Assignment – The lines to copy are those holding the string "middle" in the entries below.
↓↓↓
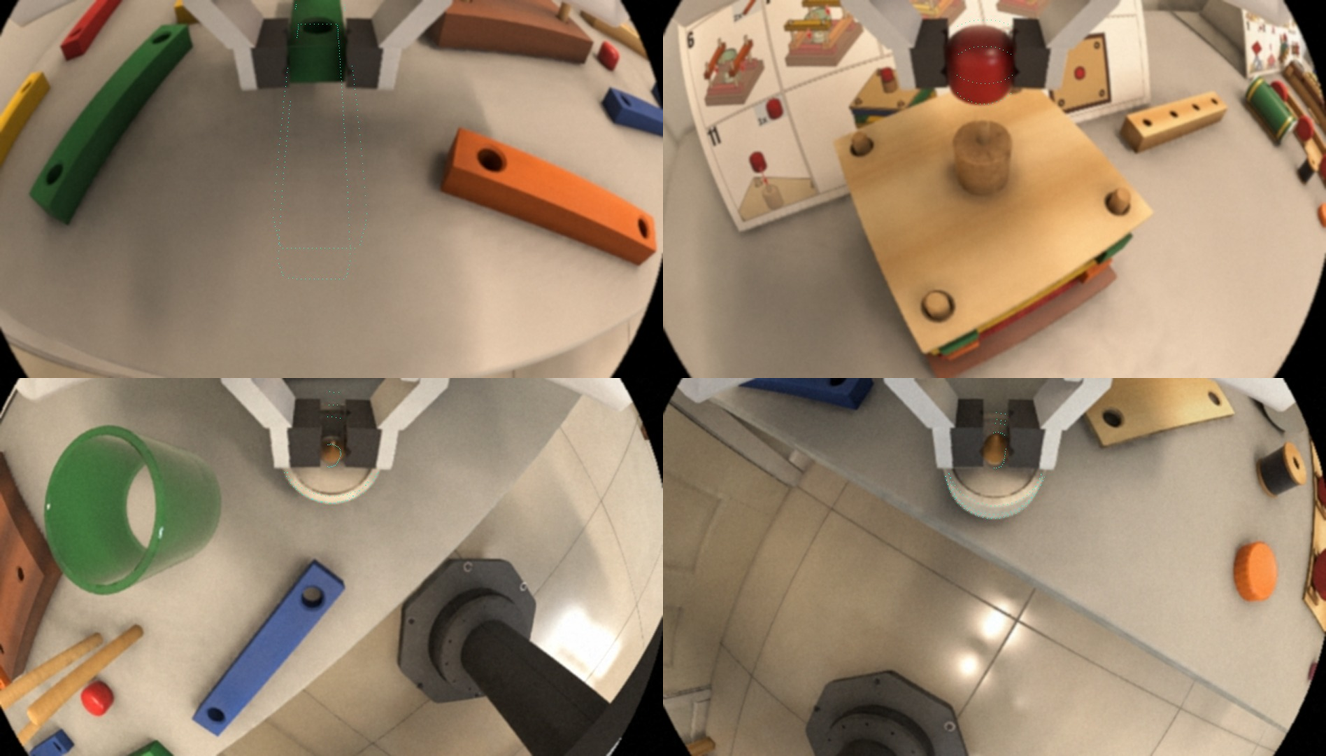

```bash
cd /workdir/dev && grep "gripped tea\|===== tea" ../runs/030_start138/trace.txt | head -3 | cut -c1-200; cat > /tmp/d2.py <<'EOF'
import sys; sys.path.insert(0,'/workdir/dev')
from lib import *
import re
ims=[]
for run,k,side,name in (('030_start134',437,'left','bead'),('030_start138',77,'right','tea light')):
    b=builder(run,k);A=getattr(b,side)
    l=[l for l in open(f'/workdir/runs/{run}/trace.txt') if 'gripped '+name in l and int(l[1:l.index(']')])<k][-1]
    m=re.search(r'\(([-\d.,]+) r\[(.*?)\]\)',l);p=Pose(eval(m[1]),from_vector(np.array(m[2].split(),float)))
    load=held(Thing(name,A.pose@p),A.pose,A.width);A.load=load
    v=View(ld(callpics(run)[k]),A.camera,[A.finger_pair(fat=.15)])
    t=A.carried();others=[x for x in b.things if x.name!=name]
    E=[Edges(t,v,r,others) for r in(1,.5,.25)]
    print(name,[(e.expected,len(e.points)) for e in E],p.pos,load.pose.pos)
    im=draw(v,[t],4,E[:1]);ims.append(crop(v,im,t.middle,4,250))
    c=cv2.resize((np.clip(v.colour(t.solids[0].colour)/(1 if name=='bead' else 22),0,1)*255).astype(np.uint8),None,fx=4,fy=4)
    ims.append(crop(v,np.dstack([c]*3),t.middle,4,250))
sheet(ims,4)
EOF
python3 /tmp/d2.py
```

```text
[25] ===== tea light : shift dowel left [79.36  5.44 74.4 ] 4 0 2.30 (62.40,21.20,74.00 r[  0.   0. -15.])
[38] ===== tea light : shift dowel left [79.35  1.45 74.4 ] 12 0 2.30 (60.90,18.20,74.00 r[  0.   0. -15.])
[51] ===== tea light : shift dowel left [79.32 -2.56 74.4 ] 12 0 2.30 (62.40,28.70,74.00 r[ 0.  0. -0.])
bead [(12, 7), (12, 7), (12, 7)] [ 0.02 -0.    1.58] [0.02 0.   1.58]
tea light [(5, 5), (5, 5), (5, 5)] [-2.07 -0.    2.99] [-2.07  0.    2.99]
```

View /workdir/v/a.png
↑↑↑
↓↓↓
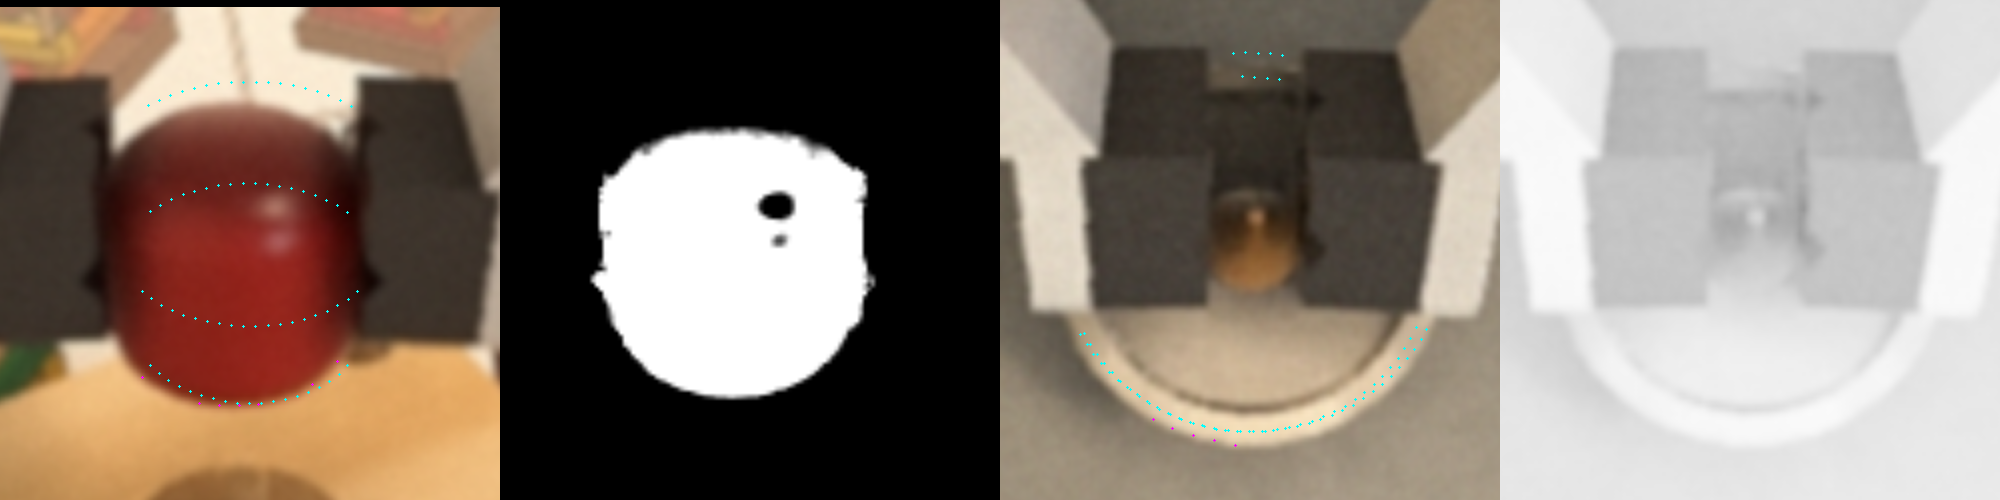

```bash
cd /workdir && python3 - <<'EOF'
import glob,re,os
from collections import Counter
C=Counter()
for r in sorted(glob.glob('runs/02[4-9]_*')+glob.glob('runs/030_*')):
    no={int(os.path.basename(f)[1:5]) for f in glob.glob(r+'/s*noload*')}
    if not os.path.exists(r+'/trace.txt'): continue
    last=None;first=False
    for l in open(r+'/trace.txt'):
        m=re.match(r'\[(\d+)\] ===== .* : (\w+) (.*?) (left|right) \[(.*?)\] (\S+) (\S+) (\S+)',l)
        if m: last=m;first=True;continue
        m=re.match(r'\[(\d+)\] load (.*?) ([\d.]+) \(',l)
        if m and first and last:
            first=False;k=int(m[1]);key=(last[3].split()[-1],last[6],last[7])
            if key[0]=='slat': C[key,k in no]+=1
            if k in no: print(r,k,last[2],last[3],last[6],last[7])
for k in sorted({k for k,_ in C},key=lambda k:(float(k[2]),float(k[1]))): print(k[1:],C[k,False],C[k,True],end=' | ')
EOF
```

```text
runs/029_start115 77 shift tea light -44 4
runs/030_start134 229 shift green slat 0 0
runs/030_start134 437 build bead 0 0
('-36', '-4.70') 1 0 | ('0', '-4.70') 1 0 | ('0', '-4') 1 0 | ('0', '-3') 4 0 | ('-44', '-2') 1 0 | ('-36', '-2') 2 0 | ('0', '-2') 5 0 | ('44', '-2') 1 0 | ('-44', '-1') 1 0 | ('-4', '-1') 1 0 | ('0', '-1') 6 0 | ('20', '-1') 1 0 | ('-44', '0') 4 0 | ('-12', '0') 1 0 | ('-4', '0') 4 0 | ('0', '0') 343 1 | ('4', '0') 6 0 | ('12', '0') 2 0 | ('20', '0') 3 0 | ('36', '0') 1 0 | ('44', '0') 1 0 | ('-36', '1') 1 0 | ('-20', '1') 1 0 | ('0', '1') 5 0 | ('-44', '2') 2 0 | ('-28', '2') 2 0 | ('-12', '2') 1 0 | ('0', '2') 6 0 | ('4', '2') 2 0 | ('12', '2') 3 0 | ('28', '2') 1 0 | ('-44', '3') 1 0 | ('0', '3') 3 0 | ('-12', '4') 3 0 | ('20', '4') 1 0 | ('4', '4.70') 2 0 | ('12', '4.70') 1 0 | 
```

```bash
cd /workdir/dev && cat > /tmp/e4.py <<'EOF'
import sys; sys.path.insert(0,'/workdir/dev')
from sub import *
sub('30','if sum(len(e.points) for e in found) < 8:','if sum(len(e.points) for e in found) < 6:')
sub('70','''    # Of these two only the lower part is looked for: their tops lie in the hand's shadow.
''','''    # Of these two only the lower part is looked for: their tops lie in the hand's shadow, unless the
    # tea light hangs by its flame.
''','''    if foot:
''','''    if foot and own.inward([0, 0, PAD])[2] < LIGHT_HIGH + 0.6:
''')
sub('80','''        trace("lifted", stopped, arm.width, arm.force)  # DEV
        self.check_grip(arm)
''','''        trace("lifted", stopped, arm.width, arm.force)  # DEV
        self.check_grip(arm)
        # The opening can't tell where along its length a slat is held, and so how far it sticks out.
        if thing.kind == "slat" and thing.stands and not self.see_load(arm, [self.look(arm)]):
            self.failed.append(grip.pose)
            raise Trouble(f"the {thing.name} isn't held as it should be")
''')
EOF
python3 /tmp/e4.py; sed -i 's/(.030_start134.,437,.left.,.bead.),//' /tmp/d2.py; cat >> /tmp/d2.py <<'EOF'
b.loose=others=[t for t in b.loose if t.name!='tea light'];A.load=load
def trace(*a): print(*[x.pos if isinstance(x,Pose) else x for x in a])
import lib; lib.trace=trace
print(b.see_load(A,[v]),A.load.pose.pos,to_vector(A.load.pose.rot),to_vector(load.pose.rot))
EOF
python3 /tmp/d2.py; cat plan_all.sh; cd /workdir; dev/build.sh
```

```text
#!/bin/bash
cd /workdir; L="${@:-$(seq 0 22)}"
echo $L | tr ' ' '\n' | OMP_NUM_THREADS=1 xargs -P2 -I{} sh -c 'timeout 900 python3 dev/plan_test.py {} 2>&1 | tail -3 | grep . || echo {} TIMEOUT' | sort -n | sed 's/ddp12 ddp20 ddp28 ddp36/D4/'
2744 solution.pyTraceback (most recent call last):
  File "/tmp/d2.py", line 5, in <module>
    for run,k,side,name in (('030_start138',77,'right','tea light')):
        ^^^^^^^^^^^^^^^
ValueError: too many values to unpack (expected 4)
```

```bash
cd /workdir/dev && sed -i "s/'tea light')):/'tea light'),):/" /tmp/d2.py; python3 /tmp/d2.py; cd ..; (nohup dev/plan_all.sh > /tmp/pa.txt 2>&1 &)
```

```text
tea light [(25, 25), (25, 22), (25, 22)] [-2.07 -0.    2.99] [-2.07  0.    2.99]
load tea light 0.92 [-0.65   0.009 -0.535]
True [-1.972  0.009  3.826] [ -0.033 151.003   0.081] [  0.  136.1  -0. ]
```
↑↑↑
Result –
    im=draw(v,[t],4,E[:1]);ims.append(crop(v,im,t.middle,4,250))
    ims.append(crop(v,np.dstack([c]*3),t.middle,4,250))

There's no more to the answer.